A novel Self-Braking Tuning framework reduces overthinking and unnecessary computational overhead in large reasoning models by enabling the model to self-regulate its reasoning process.
Large reasoning models (LRMs), such as OpenAI o1 and DeepSeek-R1, have
significantly enhanced their reasoning capabilities by generating longer chains
of thought, demonstrating outstanding performance across a variety of tasks.

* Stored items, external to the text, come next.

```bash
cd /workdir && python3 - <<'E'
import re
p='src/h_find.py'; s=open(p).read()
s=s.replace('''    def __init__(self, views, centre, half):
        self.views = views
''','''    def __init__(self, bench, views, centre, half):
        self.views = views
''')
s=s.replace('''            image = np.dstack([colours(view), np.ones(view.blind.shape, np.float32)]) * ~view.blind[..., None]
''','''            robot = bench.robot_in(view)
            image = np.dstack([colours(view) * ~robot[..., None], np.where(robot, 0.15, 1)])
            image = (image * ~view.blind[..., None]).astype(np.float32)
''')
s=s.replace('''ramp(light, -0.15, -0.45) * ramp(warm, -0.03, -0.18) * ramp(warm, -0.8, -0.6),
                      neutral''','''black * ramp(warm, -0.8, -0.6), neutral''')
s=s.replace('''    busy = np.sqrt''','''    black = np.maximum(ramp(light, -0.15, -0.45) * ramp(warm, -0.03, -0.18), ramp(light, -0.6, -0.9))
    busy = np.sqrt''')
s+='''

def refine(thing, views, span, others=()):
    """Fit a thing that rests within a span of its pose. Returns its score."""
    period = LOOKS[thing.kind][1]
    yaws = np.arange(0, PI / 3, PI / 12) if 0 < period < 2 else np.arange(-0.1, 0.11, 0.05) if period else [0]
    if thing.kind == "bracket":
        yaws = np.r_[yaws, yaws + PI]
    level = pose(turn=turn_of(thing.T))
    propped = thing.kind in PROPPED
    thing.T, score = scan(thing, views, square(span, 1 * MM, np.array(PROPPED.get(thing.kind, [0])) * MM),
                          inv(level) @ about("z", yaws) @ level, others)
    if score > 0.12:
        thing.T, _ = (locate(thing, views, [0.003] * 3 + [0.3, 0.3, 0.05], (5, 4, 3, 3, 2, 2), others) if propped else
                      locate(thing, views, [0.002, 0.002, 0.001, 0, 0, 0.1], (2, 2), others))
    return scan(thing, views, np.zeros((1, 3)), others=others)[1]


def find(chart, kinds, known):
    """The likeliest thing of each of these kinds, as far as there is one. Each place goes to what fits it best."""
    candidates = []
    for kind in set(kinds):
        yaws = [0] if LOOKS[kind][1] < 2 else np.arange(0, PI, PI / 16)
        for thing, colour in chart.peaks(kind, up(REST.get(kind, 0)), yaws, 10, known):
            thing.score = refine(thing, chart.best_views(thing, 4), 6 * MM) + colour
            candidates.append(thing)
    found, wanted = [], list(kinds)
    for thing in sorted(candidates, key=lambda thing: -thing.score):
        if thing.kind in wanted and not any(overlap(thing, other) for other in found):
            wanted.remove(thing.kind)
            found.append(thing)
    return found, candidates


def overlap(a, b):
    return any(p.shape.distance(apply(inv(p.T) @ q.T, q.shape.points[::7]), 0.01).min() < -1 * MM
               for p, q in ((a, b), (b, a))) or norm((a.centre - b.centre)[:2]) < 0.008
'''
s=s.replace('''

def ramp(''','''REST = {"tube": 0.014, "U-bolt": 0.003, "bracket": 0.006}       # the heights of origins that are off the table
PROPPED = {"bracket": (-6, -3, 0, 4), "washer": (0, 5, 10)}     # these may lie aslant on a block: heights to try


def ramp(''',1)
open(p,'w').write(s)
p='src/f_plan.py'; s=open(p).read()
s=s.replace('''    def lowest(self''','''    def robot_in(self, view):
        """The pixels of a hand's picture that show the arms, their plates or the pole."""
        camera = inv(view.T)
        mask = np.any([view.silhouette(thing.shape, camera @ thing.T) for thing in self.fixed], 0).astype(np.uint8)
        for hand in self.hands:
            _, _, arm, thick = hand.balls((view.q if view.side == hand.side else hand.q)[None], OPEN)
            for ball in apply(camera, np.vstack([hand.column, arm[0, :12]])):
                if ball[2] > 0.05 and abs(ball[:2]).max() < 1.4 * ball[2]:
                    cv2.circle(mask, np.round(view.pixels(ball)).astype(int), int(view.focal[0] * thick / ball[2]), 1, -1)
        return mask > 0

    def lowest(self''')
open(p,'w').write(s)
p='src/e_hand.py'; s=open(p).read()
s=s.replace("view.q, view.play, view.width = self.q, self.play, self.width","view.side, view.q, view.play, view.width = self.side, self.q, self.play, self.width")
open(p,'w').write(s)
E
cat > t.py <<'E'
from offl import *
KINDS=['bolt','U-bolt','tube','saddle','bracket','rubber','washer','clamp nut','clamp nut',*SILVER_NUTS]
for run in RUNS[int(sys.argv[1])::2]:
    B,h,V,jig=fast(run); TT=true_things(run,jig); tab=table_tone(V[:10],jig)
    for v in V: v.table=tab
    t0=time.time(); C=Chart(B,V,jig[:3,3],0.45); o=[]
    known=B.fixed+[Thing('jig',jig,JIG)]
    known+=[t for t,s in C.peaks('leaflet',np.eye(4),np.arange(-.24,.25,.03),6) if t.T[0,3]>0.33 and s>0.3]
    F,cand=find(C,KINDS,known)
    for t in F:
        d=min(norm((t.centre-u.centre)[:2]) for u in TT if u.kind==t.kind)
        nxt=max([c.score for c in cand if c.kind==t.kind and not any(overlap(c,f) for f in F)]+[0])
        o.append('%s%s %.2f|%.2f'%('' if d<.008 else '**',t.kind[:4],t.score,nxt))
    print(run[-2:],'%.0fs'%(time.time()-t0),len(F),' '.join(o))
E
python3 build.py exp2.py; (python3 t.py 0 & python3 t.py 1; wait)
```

However, this performance gain comes at the cost of a substantial increase in
redundant reasoning during the generation process, leading to high
computational overhead and exacerbating the issue of overthinking. Although
numerous existing approaches aim to address the problem of overthinking, they
often rely on external interventions. In this paper, we propose a novel
framework, Self-Braking Tuning (SBT), which tackles overthinking from the
perspective of allowing the model to regulate its own reasoning process, thus
eliminating the reliance on external control mechanisms. We construct a set of
overthinking identification metrics based on standard answers and design a
systematic method to detect redundant reasoning. This method accurately
identifies unnecessary steps within the reasoning trajectory and generates
training signals for learning self-regulation behaviors. Building on this
foundation, we develop a complete strategy for constructing data with adaptive
reasoning lengths and introduce an innovative braking prompt mechanism that
enables the model to naturally learn when to terminate reasoning at an
appropriate point. Experiments across mathematical benchmarks (AIME, AMC,
MATH500, GSM8K) demonstrate that our method reduces token consumption by up to
60% while maintaining comparable accuracy to unconstrained models.